Stimulants: A Bittersweet Taste of Momentary Freedom

I still remember my very first experience with stimulants. It was an experience that I can't forget even if I tried.

For those who have never taken stimulants before, I can only describe it as what a shot of adrenaline must feel like. That's how it was for me, anyways. It felt as though I was feeling the effects of energy for the very first time.

Well, I probably was.

Stimulants offer a small taste of freedom

I don't think anyone with narcolepsy ever truly understands the full impact of this condition until you no longer feel its effects, no matter how brief this feeling may be.

See, that's the problem I have with stimulants (and I say this as someone who is still dependent on them): they give you a small taste of freedom.

The first time I took them, I finally felt free. I felt free of the constraints of exhaustion and free of the exhaustion of fatigue.

I began to feel as though I was robbed

Up until that moment, I hadn't realised just how different my life was in comparison to everyone else's. Although I technically knew that I was different, and my uncontrollable sleep was unusual, I'd never stopped to actually question my reality. I'd especially never stopped to question how different it must be from everyone else's.

I think it was after that day that I began to feel as though I had been robbed my entire life.
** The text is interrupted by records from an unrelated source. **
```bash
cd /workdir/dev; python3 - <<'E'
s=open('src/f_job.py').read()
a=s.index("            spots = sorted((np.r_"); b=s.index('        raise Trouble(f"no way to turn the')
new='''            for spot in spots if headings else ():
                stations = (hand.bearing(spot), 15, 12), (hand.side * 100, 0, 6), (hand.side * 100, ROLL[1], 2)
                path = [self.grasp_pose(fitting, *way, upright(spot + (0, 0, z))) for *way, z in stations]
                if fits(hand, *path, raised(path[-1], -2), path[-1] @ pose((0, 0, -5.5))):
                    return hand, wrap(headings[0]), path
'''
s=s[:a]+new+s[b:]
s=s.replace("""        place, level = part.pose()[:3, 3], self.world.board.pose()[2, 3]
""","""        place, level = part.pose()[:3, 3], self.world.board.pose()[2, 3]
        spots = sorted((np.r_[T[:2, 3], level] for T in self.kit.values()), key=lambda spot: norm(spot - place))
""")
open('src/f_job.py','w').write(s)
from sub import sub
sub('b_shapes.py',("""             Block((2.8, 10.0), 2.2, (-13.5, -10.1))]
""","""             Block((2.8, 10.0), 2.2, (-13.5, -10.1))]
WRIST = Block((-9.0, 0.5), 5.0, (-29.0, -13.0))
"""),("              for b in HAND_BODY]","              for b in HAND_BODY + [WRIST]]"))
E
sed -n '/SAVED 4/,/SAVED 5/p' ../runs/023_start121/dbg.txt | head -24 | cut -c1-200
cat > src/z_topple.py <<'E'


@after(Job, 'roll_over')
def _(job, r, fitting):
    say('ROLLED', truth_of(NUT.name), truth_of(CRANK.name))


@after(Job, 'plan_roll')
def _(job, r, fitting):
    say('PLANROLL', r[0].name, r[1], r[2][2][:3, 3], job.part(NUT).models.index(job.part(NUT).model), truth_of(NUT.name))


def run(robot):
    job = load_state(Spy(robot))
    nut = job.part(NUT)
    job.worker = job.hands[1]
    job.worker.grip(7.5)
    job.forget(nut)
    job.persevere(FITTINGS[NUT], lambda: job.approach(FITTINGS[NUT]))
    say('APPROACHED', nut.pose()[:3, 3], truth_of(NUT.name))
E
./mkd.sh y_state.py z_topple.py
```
This is why I now see stimulants as a bittersweet taste of momentary freedom.

A false sense of normalcy

From that day on, as cheesy as it may sound, I feel it ignited in me a strange sort of awakening. The full realisation sunk into me that I was not normal and I would never live a normal life like everyone else.

Stimulants are sometimes a mere platitude. They can provide a false sense of normalcy for short-lived moments and then take it away. It's like giving a blind man the ability to see for a few hours, only to have his world plunged into darkness time and time again.

If I could go back to the past

Many people in my life have asked me the same question countless times: "Since I lived 28 years of my life undiagnosed and without being medicated, why couldn’t I do it now?”

I never understand. I always think to myself, "If you were extremely sick and your illness had no cure, but you managed to find something that helped you to feel almost normal for short periods, wouldn’t you take it?"

As I said before, I still take stimulants to this day, and honestly, I don’t know if I can live without them now. However, if I were given the chance to go back to the past, knowing what I know now... I think I would choose to continue to live in my ignorant bliss. I am quite certain that I would not have chosen to live a life with only a bittersweet taste of momentary freedom.